Л. пригласили играть в известную группу. Во время нечастых совместных прогулок он рассказывал мне о работе, о прошлом, даже иногда о Маринах. А я рассказывала ему о Йоши, чтобы отвести от себя обоснованные подозрения. Еще не пора, говорила я себе, еще не пора. После записи клипа на Камчатке Л. позвонил мне, переполненный новыми впечатлениями, и предложил встретиться. Я пригласила его в гости и встретила у метро. Он вышел мне навстречу, все еще ослепительно красивый, хотя и с заметной проседью в волосах, элегантно одетый, со старомодным гитарным кофром наперевес, мой незавершенный гештальт. Дрожа от неуместного возбуждения, я потчевала его дешевым красным вином, вполуха слушая байки о Камчатке и легендарных музыкантах. Он должен был играть в тот вечер, и мы отправились в «Рок-Сити» вместе. Л. усадил меня за стойку, сунул руку в мой карман, почти сразу отдернул и ушел настраиваться. Видимо, по качеству вина можно было судить о том, что я на мели, и он положил мне в карман деньги, чтобы во время концерта я не чувствовала себя бедной родственницей. Этот неловкий жест участия тронул меня, и я чуть было все не испортила.
На следующем концерте я подарила ему специально распечатанную на принтере книжечку своих стихов, а через несколько дней пьяная приперлась на репетицию в филармонию, где меня никто не ожидал. Легенды русского рока напряженно делали вид, что в зале меня нет. Через час пришлось ретироваться. Вдруг стало невыносимо трудно ждать, но еще долгие месяцы я была вынуждена изображать то холодность, то занятость, чтобы восстановить утраченное равновесие, позволяющее незаметно приближаться к цели.
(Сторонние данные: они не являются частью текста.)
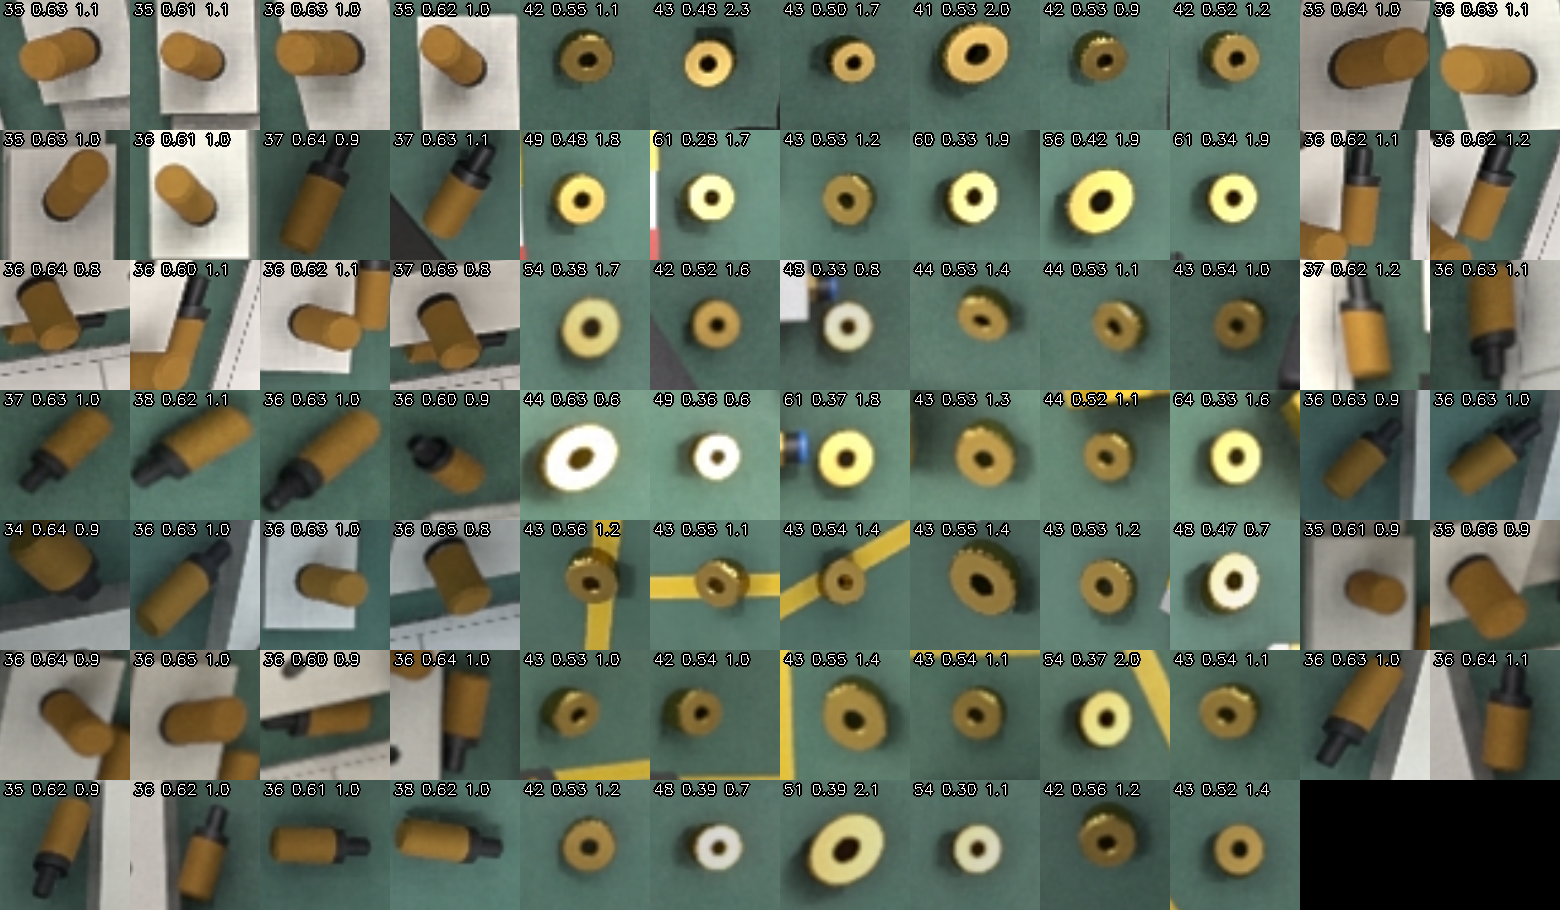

Мы с Йоши окончательно перебрались в столицу; когда Л. приезжал на гастроли, ходили послушать, но не всякий раз. Вдруг я узнала, что Л. ушел из группы ради собственного проекта и тоже переехал в Москву. Здесь ему было одиноко, и он стал бывать в нашем доме — сначала часто, потом каждый день. Марина сообщила ему из Новосибирска, что уходит к другому, и он нашел новую подружку, паче чаяния Елену. Он советовался со мной, что подарить ей ко дню рождения, рассказывал о ее работе, ее привычках, о себе — так, как это бывает у близких друзей. Он говорил мне и Йоши: вы — моя семья. Все пропало, в стремлении к близости я зашла слишком далеко.